Mencermati, melakoni, bahkan turut berpartisipasi atau terjun langsung ke gelanggang politik nasional hari ini membutuhkan tenaga yang super ekstra. Apakah tenaga ini diartikan dalam bentuk pikiran, finansial, jaringan, keturunan, kekayaan, kecerdasan, kenderaan, usia, fisik, pengikut/loyalis, hingga kiblat politik dunia mengikuti perkembangan politik kawasan dunia. Demikian halnya penentuan cawapres. Pilpres periode lalu dapat menjadi titik balik penalaran bagi publik bahkan elite partai politik, dimana dalam hitungan detik ada jenaka poltik yang sejumlah nama cawapres gagal dijadikan sebagai cawapres. Kemudian, pada saat telah-sedang-setelah menjadi cawapres-wapres, justru secara politik kekuasaan menjadikan cawapres bagaikan ban serap. Sehingga peran cawapres bayangan pun semakin terlihat dalam membantu kinerja presiden terpilih.

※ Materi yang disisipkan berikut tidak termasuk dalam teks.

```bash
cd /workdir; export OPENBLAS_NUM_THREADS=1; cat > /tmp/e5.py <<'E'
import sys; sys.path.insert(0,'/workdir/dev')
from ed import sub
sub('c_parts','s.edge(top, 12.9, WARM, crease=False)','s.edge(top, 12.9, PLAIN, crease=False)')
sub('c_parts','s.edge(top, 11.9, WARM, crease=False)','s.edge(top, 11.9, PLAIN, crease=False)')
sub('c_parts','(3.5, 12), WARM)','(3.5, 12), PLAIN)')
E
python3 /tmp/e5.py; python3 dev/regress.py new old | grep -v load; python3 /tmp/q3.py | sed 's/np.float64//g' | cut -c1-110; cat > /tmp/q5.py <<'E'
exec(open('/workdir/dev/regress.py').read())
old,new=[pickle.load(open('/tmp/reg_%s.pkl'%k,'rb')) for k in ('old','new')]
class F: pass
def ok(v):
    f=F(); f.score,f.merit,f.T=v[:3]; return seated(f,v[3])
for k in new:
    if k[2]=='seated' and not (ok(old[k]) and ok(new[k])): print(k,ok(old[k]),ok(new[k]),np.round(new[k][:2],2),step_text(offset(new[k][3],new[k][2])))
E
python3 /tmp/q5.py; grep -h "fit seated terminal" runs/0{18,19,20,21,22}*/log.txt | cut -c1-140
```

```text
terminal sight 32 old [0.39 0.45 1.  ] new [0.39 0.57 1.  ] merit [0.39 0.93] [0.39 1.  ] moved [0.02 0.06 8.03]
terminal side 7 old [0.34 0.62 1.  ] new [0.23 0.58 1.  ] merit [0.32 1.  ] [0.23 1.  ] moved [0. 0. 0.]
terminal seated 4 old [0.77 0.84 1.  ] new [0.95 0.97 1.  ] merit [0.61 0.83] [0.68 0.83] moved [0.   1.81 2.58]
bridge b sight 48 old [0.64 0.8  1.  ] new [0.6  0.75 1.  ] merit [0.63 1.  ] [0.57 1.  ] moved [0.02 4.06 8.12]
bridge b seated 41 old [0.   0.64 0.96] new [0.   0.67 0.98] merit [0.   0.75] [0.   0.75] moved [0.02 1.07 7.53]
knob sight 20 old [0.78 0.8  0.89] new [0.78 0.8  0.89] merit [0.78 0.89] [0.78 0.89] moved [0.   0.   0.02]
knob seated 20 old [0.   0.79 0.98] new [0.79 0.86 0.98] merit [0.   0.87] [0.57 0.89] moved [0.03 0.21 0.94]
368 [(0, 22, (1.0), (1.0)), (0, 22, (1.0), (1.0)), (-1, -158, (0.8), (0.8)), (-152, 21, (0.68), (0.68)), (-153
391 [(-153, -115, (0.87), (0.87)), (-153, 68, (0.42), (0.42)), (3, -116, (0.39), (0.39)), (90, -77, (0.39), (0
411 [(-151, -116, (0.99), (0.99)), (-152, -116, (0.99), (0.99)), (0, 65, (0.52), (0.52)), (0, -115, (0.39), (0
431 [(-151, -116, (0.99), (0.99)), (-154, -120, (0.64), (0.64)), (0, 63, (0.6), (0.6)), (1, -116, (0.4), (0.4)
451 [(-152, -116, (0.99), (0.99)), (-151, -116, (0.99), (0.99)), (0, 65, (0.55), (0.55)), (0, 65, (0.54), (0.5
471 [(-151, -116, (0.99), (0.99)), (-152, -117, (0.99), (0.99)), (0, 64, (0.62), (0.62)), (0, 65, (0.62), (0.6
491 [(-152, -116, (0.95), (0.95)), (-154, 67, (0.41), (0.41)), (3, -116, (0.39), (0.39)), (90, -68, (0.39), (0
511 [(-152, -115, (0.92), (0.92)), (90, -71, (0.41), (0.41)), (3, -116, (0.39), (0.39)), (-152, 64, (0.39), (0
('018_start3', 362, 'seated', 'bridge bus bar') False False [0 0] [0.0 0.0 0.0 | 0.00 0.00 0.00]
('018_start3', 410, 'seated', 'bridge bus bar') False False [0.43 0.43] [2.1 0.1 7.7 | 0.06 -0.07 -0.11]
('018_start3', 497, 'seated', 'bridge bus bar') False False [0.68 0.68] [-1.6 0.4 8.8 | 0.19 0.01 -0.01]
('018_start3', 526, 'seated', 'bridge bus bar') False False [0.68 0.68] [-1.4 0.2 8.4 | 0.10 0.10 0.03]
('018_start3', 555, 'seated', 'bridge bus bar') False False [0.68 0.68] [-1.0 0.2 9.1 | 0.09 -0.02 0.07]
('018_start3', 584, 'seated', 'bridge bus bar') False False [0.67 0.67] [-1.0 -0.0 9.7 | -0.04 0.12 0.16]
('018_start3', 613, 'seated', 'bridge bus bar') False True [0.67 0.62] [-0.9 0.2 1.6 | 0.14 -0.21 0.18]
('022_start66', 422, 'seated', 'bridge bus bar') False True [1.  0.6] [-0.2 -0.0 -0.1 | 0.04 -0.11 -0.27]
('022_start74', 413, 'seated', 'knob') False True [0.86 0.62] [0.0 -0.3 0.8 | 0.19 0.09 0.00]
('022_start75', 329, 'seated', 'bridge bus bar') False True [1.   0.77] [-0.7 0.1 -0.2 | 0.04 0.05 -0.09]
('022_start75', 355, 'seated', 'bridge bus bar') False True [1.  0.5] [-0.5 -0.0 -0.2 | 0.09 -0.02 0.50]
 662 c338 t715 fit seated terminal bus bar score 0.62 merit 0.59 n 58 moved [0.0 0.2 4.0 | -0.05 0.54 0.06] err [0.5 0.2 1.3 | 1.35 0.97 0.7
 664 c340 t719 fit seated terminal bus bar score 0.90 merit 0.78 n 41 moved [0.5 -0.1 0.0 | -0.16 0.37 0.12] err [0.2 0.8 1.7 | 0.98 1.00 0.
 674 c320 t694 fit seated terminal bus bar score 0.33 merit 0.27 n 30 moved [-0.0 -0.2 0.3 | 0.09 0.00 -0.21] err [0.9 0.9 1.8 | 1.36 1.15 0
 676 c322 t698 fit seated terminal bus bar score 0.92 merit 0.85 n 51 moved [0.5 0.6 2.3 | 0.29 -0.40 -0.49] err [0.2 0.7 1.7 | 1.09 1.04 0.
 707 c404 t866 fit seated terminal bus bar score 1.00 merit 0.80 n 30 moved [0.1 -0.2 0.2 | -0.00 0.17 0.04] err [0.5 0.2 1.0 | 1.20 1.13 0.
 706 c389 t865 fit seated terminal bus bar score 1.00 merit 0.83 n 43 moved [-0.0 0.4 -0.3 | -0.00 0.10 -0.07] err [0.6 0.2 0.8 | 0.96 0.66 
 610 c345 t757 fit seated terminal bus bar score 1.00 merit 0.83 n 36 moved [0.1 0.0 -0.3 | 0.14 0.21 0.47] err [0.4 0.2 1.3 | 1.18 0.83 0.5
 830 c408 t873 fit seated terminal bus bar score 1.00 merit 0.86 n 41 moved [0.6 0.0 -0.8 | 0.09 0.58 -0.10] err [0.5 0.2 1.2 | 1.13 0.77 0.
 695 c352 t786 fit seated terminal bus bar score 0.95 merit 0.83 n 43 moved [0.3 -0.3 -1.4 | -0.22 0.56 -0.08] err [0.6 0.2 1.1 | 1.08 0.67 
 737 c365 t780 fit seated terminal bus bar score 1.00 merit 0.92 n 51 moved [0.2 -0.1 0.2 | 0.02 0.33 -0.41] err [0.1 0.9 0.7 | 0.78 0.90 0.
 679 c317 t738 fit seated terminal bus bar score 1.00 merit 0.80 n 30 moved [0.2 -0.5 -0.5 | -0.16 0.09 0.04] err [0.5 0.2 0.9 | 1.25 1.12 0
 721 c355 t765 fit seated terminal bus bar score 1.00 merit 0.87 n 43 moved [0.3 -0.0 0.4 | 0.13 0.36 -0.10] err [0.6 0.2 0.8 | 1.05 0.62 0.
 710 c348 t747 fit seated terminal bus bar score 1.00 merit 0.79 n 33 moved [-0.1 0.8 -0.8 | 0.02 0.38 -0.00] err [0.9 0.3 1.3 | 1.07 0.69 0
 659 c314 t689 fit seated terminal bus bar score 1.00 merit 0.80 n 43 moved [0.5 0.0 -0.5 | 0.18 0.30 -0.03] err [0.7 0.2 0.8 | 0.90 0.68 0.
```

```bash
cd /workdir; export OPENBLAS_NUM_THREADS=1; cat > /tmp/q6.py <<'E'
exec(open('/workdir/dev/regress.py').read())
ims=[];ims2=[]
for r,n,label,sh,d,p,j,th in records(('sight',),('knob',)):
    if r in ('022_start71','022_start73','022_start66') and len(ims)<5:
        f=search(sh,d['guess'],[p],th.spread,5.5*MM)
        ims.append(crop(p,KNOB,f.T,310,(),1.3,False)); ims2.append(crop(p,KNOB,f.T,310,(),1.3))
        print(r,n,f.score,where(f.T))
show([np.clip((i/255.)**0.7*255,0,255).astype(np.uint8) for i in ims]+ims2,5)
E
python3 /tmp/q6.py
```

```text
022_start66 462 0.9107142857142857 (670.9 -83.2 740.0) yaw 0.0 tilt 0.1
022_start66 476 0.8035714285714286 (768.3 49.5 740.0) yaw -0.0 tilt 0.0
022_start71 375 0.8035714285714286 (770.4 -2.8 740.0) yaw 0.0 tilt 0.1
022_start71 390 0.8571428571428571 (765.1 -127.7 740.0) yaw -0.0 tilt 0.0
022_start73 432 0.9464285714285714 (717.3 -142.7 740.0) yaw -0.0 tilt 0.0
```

Intinya, sosok seorang yang bisa dijadikan “boneka” bagi koalisi politik tertentu juga turut memberi andil bagi seseorang yang bersedia menjadi cawapres 2024. Selain cawapres juga harus menjadi magnet pemilih (rakyat), juga harus memiliki posisi tawar jalan tengah yang kemudian tidak terus memicu keretakan bagi kalangan politik penyokong setelah kemengan. Meskipun dalam penerapan politik yang diinginkan dalam iklim politik Indonesia saat ini tidak menutup pada ruang terpilihnya cawapres yang bersedia menjadi ban serap, upaya menuju ke arah yang dimaksud masih tampak menguat. Lihat saja misalnya, nama-nama cawapres yang berkembang di permukaan cenderung bertipe “tunduk dan patuh serta Sengkuni” atas kompromi politik. Nilai ketergantungan akutnya lebih tinggi dari pasa nilai ketergantungan seorang capres.
Sebagai pendulang kekuatan, bahkan kinerja bagi seorang cawapres hingga diproyeksikan nantinya setelah menjadi wapres. Seorang cawapres harus benar-benar dihitung dan ditentukan oleh koalisi agar tidak ditinggal di tengah jalan, atau membawa kabur tumpukan kemenangan yang awalnya telah dijanjikan akan mendapat bagian kekuasaan. Sebab perpolitikan di Indoesia saat ini masih tergolong labil dan sulit dijamin kepastian komitmennya. Melalui tulisan ini pula, tanpa disadari bahwa proses perburuan cawpres tak bisa serampangan. Jika hal ini tidak diperhatikan, maka capres yang dianggap potensial pun bisa roboh-rata dengan tanah, mengepul debu ke atas, merusak pandangan publik. Bahkan bisa lebih kejam dari itu, masuk ke dalam tanah tanpa bisa hidup kembali.